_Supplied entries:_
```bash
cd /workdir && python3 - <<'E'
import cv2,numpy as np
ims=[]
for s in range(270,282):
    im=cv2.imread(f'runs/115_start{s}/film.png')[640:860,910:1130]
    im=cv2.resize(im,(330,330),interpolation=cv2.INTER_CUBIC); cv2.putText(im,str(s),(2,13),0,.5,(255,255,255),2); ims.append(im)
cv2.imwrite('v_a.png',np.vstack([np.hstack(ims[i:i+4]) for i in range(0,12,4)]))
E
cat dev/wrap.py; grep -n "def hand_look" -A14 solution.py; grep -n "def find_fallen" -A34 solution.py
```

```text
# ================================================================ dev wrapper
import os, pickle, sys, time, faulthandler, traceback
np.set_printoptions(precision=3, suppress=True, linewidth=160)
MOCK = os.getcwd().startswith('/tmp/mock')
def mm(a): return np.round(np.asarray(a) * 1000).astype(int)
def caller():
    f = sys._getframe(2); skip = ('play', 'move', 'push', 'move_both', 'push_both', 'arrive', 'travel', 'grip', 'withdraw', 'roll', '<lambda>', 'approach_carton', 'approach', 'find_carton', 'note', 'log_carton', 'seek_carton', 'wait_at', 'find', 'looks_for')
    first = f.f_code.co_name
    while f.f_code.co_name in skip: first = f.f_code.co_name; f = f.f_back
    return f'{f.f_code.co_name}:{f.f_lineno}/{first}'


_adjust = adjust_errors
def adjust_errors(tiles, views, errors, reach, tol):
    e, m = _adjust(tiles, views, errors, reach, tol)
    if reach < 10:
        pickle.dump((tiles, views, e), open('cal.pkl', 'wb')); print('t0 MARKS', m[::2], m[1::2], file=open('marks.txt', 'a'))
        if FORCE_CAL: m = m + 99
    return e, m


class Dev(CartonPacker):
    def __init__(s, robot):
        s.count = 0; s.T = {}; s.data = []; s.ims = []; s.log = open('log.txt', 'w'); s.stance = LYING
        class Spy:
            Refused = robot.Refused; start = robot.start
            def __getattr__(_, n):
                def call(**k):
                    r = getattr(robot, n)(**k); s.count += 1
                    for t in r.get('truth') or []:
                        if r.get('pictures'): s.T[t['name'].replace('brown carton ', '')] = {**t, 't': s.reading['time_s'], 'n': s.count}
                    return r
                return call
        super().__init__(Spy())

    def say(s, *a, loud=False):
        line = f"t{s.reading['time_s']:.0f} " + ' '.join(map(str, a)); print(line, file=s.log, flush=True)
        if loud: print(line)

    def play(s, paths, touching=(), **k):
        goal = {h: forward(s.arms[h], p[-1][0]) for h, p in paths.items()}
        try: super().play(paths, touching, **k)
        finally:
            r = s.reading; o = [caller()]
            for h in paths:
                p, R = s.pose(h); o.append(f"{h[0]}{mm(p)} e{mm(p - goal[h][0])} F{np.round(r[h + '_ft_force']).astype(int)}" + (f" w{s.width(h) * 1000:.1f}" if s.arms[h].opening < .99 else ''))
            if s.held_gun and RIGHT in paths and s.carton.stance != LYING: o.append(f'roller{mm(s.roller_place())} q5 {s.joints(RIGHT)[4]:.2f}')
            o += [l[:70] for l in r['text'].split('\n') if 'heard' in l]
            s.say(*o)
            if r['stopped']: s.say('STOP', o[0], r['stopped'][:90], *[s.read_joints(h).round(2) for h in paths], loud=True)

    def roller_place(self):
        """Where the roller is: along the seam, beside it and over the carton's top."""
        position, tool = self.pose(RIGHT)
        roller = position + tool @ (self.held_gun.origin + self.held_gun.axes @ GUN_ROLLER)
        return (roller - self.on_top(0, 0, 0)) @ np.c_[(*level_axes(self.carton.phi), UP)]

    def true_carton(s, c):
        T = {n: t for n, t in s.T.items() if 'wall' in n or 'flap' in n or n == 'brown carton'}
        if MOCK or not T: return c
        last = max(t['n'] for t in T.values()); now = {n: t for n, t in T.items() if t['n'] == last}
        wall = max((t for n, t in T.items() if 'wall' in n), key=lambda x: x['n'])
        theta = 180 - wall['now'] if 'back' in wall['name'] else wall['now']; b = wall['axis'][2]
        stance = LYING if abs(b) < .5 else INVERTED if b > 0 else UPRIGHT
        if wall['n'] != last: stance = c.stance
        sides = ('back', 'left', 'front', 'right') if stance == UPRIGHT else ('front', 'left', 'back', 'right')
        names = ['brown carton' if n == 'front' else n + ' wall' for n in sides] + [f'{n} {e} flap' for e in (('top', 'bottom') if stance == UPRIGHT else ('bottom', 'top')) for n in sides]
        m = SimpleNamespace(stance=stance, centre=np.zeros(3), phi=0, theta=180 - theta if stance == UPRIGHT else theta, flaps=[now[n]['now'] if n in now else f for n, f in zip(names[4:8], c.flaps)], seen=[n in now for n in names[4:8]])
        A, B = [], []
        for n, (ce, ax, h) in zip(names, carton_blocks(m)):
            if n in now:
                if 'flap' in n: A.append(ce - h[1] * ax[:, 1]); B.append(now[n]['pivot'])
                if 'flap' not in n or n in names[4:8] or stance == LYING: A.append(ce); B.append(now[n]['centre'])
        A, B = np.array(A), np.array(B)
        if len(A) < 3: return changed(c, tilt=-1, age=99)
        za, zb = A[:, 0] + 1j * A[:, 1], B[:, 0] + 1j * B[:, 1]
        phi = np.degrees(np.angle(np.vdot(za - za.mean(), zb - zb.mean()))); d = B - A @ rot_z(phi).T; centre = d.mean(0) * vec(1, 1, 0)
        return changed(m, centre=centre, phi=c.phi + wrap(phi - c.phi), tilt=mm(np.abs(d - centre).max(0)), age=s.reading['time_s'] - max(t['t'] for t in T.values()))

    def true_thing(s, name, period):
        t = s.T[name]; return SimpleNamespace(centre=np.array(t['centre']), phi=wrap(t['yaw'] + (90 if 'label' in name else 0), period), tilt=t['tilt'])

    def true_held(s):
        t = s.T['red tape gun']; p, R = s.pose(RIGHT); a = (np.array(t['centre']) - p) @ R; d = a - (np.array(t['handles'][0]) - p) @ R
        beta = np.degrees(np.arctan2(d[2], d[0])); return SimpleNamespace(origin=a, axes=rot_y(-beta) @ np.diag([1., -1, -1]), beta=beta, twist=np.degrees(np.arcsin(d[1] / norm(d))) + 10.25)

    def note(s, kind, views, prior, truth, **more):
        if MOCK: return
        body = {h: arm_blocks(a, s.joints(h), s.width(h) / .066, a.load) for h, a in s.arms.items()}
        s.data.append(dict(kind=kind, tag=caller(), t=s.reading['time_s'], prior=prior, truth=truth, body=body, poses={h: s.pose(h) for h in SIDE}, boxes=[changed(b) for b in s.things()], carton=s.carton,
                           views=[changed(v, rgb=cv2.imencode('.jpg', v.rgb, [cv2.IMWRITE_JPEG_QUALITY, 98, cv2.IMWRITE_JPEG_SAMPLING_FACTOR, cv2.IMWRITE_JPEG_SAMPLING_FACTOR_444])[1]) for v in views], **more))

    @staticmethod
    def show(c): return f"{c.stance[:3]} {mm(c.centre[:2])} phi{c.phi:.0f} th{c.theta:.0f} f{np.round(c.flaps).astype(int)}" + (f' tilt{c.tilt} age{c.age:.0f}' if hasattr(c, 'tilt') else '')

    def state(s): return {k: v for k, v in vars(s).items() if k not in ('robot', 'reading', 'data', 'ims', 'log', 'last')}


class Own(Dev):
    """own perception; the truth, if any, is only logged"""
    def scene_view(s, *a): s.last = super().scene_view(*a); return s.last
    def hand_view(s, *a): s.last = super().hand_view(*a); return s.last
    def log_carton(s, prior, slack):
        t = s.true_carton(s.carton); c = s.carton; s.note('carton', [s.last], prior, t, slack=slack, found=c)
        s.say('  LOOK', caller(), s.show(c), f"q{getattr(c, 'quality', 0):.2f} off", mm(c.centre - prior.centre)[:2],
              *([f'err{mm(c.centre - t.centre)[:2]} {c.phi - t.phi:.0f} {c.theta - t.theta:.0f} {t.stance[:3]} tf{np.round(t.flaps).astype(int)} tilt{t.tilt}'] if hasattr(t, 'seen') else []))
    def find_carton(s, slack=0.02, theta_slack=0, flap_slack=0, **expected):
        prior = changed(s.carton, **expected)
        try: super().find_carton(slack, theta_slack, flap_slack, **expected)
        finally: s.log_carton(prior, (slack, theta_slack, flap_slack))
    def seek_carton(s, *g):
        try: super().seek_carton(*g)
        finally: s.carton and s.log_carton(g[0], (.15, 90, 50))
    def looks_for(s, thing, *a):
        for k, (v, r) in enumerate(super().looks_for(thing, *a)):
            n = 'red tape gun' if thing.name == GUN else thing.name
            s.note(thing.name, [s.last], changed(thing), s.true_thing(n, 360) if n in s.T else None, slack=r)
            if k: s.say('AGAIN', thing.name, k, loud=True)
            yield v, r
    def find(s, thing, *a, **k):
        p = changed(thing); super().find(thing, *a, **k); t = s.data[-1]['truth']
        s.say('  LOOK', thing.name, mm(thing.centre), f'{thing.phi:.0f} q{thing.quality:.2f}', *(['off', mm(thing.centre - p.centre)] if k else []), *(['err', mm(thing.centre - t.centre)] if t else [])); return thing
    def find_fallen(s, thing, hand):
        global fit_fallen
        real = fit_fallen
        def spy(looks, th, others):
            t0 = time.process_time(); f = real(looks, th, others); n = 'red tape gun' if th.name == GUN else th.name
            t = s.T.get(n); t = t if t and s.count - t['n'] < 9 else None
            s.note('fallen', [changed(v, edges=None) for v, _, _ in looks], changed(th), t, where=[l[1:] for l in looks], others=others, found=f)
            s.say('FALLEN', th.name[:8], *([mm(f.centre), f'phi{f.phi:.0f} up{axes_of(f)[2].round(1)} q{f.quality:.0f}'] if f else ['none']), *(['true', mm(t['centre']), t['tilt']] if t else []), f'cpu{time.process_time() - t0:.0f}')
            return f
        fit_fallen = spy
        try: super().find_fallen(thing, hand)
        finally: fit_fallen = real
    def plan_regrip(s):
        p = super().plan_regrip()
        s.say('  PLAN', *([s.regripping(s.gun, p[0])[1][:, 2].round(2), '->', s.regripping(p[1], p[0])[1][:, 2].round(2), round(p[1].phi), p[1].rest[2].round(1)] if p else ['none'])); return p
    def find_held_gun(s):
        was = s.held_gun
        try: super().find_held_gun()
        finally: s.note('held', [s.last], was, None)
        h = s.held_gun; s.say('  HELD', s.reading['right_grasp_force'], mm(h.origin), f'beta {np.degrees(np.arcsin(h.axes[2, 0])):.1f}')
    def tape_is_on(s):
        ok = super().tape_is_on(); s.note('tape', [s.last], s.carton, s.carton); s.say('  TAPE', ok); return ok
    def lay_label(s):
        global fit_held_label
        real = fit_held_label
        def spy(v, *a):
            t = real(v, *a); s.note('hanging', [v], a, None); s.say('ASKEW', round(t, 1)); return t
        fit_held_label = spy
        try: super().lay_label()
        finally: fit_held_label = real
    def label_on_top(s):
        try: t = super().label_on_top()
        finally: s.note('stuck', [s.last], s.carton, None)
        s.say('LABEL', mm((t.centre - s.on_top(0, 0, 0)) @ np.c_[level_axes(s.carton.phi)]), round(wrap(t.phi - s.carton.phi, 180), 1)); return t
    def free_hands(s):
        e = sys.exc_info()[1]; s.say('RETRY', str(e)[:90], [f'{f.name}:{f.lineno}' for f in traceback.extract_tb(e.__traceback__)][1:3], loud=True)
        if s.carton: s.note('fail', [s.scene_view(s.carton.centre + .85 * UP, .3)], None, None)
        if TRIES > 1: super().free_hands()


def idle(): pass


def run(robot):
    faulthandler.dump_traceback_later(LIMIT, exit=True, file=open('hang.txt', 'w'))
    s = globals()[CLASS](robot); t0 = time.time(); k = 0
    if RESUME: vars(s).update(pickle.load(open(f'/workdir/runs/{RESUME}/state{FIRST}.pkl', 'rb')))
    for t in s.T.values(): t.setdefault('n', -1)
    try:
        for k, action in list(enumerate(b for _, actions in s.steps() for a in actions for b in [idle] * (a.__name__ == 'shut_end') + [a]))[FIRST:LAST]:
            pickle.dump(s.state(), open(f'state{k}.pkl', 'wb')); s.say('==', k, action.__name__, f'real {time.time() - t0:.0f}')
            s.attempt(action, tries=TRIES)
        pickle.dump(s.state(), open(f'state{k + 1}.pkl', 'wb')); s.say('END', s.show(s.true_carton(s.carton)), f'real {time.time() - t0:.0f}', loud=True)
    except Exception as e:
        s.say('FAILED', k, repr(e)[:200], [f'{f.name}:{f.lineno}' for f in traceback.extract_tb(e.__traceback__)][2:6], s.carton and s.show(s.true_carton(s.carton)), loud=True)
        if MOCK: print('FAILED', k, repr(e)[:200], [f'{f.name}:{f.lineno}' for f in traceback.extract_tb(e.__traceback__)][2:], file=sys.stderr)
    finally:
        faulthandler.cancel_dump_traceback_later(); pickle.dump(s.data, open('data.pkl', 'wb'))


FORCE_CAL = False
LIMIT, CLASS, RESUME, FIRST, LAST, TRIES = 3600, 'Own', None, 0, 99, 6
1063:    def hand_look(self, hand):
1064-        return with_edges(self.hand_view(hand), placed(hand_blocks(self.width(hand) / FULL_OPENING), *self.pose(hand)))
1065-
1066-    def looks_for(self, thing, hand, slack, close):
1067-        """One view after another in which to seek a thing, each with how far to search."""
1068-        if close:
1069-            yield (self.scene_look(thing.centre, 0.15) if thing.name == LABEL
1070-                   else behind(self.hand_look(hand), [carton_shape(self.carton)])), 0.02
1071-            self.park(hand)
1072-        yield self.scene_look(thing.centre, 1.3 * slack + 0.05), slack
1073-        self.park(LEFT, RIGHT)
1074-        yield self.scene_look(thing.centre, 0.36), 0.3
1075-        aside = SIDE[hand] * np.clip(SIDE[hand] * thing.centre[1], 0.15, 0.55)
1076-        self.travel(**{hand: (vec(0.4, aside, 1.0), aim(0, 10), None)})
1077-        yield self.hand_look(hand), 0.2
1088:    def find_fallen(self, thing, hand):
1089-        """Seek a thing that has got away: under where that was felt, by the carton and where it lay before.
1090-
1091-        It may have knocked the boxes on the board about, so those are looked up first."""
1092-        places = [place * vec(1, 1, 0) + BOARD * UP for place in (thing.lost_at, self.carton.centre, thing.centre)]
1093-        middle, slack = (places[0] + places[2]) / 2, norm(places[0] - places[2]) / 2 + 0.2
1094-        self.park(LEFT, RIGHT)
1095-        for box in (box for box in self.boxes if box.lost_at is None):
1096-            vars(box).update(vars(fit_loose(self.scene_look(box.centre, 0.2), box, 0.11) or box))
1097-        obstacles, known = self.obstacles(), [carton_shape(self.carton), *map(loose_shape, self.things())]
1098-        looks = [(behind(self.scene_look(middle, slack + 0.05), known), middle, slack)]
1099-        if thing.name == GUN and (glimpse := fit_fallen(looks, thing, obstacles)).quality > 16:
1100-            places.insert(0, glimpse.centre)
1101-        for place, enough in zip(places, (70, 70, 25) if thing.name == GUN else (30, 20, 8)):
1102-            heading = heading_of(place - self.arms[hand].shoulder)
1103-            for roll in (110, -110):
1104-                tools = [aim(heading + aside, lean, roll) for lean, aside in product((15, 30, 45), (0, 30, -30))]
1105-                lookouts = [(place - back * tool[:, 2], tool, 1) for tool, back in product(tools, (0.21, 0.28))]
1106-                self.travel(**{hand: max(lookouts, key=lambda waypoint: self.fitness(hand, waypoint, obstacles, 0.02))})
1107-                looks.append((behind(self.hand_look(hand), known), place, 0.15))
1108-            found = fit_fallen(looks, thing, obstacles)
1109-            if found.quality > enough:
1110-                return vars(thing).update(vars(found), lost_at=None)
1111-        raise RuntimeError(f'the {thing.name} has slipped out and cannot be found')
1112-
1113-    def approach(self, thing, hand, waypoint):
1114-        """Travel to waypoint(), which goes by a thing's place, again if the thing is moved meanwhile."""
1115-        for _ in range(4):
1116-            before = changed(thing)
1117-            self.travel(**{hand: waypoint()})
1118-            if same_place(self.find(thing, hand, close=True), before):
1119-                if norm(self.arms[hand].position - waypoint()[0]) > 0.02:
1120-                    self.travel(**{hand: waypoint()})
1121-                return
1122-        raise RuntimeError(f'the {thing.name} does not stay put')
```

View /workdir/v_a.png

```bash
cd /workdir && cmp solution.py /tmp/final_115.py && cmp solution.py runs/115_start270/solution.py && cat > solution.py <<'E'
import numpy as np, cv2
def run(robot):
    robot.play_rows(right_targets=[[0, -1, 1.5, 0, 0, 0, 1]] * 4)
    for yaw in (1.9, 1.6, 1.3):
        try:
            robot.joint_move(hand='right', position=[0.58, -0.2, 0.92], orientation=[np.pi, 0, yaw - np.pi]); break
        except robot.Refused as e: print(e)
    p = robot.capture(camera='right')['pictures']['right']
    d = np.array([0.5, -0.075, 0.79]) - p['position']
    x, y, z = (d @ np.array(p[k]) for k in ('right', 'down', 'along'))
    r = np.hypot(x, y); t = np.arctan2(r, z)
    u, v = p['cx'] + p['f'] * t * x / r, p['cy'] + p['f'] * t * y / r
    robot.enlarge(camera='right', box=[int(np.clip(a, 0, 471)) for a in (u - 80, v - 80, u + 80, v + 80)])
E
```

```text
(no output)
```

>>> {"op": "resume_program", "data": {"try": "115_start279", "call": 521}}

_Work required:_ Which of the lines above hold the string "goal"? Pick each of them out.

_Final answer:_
        goal = {h: forward(s.arms[h], p[-1][0]) for h, p in paths.items()}
                p, R = s.pose(h); o.append(f"{h[0]}{mm(p)} e{mm(p - goal[h][0])} F{np.round(r[h + '_ft_force']).astype(int)}" + (f" w{s.width(h) * 1000:.1f}" if s.arms[h].opening < .99 else ''))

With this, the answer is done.